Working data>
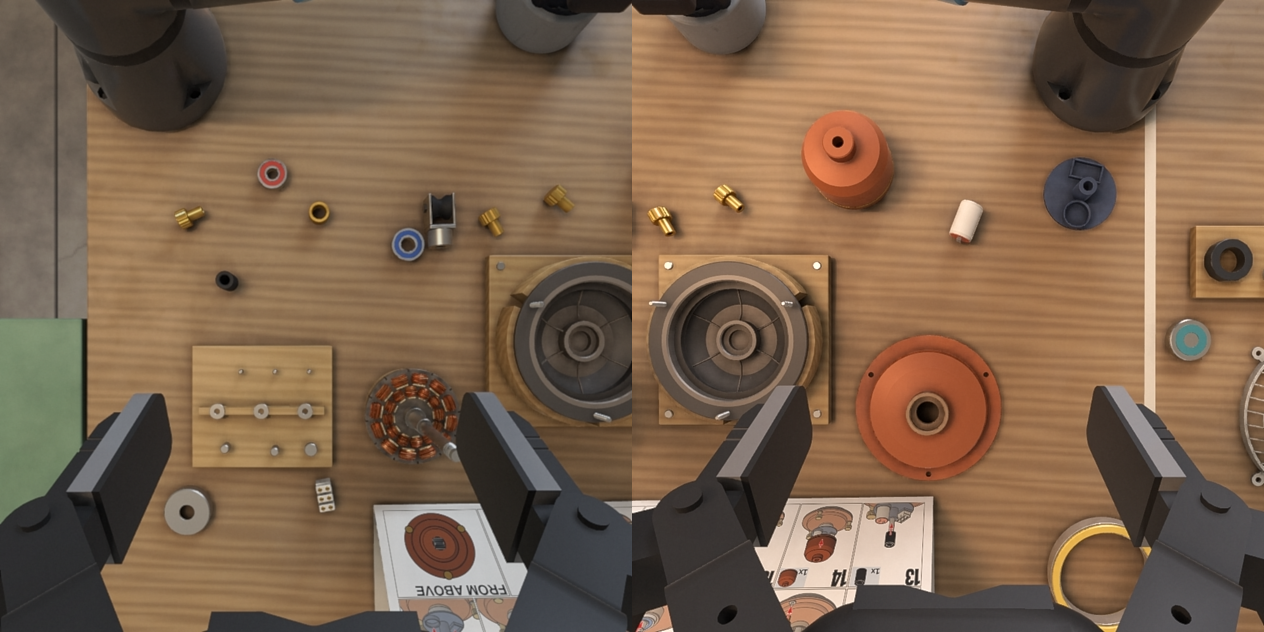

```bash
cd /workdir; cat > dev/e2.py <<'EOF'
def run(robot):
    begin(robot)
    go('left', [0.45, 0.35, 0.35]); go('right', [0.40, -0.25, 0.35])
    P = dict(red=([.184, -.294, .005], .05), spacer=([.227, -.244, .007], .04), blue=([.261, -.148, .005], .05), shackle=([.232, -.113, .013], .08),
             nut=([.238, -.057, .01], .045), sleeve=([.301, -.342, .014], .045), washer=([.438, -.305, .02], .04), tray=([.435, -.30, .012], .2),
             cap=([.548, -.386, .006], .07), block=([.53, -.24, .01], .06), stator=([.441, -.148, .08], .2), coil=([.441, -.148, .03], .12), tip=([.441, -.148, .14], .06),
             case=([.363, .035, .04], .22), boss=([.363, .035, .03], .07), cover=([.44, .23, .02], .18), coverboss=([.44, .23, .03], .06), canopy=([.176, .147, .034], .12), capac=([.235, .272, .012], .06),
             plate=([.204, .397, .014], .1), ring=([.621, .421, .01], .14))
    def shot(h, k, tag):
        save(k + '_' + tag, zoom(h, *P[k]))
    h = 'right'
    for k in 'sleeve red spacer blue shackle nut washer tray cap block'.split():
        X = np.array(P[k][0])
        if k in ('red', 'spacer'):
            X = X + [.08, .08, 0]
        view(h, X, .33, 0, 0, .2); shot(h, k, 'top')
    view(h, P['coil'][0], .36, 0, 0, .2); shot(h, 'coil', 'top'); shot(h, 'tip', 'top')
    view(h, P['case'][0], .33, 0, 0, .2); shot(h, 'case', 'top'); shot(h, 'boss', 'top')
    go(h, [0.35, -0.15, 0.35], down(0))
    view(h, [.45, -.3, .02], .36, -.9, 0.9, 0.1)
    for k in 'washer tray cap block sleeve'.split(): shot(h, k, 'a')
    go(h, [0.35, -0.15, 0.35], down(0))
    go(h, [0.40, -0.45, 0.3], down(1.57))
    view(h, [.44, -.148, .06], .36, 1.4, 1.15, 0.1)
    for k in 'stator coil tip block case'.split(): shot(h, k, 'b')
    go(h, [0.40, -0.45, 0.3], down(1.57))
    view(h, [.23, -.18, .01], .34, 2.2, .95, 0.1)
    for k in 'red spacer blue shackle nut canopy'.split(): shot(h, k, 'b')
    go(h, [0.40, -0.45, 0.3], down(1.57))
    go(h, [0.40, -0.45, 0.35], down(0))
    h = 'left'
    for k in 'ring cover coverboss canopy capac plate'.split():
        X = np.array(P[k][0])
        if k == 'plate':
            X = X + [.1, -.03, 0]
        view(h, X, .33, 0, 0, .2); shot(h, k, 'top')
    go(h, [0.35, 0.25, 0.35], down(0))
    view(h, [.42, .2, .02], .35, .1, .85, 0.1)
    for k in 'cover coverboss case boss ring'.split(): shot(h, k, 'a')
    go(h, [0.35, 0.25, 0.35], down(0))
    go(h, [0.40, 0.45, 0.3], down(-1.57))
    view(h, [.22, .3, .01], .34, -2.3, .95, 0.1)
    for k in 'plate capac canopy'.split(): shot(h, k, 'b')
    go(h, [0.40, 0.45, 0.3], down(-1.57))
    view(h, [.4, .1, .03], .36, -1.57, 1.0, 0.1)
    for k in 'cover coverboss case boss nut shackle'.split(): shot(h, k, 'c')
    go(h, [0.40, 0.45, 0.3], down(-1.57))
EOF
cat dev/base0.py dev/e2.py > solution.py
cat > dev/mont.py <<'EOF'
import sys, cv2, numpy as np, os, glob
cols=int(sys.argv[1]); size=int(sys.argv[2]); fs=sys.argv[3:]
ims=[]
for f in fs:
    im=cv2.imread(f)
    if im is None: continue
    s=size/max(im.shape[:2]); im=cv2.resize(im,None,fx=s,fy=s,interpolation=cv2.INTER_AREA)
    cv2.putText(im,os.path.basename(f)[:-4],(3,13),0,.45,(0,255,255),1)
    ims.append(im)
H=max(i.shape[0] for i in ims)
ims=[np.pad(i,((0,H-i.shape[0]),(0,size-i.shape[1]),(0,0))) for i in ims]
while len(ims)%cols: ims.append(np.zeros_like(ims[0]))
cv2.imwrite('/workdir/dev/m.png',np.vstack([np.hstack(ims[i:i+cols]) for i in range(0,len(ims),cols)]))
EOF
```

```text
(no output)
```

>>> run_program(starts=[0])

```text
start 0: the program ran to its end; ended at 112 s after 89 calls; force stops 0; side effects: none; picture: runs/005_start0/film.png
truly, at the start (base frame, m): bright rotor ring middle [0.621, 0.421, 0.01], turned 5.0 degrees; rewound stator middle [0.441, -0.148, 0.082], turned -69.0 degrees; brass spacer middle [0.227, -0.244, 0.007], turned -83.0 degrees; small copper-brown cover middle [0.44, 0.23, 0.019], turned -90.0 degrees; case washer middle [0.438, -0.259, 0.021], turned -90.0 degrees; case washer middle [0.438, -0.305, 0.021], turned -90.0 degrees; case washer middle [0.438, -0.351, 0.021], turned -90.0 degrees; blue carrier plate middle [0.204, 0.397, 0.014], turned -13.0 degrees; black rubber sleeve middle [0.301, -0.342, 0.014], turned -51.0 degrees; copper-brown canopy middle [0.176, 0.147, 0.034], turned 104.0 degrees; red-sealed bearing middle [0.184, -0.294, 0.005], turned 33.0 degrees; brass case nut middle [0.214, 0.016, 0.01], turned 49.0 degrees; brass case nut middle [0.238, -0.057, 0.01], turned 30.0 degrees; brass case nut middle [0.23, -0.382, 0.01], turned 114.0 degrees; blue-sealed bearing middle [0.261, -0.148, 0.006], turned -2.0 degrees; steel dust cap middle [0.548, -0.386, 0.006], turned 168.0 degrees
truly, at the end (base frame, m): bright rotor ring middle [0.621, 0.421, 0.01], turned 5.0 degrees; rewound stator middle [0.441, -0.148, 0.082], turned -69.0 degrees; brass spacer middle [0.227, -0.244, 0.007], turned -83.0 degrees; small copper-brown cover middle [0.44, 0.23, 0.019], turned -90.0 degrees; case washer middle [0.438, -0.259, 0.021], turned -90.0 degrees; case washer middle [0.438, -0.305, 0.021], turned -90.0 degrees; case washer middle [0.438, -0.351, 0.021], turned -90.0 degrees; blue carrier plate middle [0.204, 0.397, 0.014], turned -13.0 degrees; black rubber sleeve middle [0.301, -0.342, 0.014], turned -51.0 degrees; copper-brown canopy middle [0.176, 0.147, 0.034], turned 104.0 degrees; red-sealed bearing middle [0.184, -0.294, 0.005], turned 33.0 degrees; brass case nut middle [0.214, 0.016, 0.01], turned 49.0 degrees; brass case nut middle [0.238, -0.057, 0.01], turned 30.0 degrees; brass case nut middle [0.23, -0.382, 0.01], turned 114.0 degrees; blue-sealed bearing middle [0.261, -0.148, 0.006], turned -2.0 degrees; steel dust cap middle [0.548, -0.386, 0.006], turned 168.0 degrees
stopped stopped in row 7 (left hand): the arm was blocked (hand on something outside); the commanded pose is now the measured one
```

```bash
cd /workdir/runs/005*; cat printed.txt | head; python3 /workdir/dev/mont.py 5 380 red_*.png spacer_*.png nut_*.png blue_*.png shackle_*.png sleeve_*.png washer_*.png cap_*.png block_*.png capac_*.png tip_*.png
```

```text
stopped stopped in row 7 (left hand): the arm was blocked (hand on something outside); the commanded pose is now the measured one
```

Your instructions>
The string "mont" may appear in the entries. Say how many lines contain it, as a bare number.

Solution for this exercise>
2